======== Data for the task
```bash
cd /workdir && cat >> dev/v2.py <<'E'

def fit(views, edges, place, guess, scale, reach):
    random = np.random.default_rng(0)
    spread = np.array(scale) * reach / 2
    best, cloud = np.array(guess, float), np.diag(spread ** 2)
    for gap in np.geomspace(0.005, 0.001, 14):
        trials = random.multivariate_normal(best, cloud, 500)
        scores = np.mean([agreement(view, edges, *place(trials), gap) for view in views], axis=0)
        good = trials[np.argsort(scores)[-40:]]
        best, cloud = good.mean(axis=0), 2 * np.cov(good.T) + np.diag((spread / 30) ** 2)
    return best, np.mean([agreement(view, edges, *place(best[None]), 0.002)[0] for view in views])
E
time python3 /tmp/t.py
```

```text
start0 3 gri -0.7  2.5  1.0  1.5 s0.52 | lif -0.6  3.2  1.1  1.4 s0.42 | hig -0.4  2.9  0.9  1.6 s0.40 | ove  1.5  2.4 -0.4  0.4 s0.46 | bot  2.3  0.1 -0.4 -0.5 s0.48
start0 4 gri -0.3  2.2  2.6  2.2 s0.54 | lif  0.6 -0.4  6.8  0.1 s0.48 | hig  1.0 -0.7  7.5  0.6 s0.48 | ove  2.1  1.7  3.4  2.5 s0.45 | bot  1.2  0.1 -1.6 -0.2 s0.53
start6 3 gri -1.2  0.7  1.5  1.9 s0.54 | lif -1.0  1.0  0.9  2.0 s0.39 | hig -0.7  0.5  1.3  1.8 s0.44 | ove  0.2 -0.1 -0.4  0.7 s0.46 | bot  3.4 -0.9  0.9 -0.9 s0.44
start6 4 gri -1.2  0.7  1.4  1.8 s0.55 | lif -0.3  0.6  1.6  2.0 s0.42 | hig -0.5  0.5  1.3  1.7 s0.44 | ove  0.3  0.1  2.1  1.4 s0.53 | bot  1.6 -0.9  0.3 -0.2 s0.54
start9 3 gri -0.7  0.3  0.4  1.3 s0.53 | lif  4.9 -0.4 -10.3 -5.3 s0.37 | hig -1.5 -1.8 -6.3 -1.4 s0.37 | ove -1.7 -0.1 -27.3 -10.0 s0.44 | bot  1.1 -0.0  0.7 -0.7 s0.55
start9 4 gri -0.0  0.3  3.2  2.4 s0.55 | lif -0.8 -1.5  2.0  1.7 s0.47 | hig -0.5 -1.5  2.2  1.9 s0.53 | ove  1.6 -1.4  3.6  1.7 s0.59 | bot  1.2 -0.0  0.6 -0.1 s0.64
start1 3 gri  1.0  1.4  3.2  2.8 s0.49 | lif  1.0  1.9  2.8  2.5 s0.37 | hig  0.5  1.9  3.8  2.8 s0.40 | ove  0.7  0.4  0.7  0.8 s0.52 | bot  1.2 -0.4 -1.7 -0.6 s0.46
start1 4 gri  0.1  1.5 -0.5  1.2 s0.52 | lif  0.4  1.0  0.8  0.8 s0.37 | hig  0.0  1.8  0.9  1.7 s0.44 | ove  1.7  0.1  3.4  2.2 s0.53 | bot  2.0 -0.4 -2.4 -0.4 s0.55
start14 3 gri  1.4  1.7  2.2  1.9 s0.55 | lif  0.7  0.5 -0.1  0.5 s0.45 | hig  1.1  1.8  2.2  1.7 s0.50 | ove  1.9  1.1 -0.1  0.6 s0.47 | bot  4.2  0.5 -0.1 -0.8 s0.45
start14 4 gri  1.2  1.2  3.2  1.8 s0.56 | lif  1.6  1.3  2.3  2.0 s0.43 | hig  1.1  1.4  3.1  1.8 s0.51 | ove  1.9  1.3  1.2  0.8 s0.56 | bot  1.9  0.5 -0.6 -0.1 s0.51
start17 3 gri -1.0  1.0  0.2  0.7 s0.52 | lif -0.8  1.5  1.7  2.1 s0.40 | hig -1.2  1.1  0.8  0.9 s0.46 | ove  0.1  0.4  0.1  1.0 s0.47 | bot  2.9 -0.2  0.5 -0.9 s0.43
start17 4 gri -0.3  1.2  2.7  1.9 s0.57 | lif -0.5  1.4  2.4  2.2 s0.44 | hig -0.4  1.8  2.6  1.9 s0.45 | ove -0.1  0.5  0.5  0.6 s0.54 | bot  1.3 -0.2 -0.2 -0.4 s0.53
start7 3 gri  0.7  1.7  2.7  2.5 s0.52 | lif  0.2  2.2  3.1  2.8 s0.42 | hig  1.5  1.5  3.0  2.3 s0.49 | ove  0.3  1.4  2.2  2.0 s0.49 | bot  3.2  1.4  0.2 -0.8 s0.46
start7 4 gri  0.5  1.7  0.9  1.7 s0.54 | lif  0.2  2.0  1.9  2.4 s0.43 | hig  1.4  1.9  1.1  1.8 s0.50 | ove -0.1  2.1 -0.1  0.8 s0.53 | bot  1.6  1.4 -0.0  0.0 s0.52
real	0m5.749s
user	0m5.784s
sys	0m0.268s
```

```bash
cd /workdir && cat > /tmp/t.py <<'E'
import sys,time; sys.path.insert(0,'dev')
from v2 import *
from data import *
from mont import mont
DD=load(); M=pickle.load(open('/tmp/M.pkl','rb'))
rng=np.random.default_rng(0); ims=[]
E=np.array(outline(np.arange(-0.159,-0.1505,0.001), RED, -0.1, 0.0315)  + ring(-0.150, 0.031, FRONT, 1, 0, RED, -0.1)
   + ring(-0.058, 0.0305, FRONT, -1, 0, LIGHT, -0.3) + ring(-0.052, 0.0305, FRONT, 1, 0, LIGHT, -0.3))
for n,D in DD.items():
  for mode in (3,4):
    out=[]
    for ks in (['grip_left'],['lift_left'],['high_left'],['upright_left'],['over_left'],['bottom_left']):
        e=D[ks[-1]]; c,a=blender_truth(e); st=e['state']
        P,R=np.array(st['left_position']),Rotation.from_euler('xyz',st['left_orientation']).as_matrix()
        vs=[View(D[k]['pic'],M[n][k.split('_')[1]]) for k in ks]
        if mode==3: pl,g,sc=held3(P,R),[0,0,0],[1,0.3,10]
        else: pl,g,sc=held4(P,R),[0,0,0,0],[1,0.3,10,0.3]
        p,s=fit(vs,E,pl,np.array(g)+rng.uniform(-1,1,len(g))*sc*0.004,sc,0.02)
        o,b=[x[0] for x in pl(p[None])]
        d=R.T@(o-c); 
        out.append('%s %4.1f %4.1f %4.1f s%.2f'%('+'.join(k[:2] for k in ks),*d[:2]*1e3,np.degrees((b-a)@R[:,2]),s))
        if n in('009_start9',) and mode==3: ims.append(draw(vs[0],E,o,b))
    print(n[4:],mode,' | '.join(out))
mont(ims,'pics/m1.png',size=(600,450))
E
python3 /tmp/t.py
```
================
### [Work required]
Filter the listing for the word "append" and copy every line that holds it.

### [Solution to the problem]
        out.append('%s %4.1f %4.1f %4.1f s%.2f'%('+'.join(k[:2] for k in ks),*d[:2]*1e3,np.degrees((b-a)@R[:,2]),s))
        if n in('009_start9',) and mode==3: ims.append(draw(vs[0],E,o,b))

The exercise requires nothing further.